Sonntag, 31. Januar 2016

Mafia-Boss Don Aniello in Stuttgart vor dem Schwurgericht

Vor 20 Jahren hat die italienische Familie M. unter ihren Landsleuten mit Schutzgelderpressung für Angst und Schrecken gesorgt. Jetzt steht ein Clan-Mitglied, das damals geflüchtet war, vor dem Landgericht Stuttgart. Wird sein Bruder ihn entlasten?

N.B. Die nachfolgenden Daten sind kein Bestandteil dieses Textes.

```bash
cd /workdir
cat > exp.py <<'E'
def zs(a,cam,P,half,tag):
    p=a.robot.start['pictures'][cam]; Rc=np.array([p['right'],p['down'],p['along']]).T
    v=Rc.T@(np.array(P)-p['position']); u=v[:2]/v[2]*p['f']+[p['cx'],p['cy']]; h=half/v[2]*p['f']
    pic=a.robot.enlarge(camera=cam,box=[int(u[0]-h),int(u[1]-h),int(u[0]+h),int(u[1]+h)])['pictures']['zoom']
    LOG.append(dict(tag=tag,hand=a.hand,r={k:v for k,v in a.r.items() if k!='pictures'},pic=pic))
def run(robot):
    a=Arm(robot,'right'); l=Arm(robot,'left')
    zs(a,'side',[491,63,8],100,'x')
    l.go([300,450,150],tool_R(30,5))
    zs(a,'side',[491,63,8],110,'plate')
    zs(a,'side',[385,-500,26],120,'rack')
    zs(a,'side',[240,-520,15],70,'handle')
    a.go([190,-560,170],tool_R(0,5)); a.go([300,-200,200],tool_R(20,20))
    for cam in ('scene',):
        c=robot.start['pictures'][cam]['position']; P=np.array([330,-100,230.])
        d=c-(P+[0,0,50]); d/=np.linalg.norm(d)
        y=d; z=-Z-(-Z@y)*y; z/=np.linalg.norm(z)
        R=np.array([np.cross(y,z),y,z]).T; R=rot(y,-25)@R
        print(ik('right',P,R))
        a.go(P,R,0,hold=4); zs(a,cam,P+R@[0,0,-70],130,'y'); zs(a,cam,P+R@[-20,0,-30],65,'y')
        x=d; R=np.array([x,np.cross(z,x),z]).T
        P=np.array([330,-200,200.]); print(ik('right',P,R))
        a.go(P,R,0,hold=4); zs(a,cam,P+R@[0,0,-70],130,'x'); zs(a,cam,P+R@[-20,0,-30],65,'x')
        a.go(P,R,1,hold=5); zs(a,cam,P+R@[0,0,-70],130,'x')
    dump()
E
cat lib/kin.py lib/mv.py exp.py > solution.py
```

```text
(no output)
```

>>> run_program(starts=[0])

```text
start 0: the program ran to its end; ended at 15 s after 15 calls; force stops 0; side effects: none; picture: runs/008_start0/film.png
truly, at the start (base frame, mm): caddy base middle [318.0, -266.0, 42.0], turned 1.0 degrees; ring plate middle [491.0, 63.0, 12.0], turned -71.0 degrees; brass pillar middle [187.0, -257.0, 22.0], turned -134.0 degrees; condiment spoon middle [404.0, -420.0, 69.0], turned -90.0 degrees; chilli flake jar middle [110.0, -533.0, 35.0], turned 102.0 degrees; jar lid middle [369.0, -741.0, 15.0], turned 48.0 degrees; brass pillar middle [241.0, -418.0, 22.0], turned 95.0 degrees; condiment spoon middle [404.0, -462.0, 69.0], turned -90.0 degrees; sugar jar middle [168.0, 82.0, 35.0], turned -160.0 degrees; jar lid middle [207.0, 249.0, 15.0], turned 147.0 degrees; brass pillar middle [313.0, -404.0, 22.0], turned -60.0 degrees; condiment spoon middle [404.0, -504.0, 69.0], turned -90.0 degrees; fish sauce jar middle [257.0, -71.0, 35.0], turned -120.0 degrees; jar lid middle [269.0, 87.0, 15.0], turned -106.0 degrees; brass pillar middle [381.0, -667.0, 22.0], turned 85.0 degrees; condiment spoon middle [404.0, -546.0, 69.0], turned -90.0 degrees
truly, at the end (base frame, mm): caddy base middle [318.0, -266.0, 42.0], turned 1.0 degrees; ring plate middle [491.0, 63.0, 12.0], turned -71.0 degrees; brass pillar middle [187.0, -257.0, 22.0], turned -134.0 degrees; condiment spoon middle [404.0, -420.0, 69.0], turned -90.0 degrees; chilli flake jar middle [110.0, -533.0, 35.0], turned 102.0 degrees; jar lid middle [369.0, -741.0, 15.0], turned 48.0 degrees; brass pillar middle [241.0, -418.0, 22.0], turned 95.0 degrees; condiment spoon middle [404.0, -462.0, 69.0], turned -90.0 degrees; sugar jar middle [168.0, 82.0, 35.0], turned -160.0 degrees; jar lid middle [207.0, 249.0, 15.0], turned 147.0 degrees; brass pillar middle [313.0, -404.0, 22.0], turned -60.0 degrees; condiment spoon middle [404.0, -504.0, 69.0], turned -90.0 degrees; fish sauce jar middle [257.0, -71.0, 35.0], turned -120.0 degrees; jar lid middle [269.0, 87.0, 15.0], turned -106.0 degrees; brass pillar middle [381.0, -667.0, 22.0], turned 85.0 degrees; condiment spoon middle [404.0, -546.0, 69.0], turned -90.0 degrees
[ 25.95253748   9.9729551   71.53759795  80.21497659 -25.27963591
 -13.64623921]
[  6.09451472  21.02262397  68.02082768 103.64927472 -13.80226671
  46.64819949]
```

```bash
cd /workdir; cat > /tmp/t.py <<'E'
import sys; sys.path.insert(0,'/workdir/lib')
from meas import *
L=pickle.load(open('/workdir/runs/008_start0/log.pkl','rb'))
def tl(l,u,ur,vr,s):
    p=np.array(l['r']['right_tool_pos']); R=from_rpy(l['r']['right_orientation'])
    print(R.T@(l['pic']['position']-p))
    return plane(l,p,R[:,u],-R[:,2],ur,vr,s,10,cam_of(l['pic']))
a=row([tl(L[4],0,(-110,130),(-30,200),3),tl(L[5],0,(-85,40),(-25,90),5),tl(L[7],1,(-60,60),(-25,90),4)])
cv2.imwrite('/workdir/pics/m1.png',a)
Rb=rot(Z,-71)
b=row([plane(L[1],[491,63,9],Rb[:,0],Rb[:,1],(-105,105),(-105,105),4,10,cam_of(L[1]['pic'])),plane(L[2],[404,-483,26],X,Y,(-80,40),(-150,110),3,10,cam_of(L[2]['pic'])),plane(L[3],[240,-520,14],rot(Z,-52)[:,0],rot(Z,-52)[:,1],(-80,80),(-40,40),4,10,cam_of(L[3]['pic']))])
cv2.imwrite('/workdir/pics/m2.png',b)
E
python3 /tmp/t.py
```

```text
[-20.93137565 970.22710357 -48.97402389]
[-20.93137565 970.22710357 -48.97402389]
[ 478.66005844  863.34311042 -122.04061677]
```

Ein ehemaliger Mafioso, der zurzeit in Mailand im Gefängnis sitzt und der 1997 in Stuttgart zu zwölf Jahren Freiheitsstrafe verurteilt worden war, soll’s richten. Aniello M., älterer Bruder des vor der 16. Strafkammer des Landgerichts Stuttgart angeklagten Enrico M., soll irgendwie als Zeuge vernommen werden – entweder in persona in Stuttgart oder wahrscheinlicher per Videoschaltung. Es geht um das ruchlose Treiben der Familie M. im Raum Stuttgart vor 20 Jahren.

Damals hatte der Clan, der aus dem Städtchen Quindici nahe Neapel stammt und das als Camorra-Hochburg galt, unter ihren Landsleuten Angst und Schrecken verbreitet. Der Clan hatte, nachdem es dem Oberhaupt Francesco M. in der Heimat zu heiß geworden war, ein Import-Export-Geschäft in Feuerbach gegründet. Schon nach kurzer Zeit wurde klar, dass diese Firma nur Fassade war. Das eigentliche Geschäft der Familie M. war Schutzgelderpressung, gesteuert von Francesco M., der in Italien unter anderem einen Bürgermeister erschossen haben soll, und organisiert und in die Tat umgesetzt von Sohn Aniello, der sich „Don Aniello“ nennen ließ.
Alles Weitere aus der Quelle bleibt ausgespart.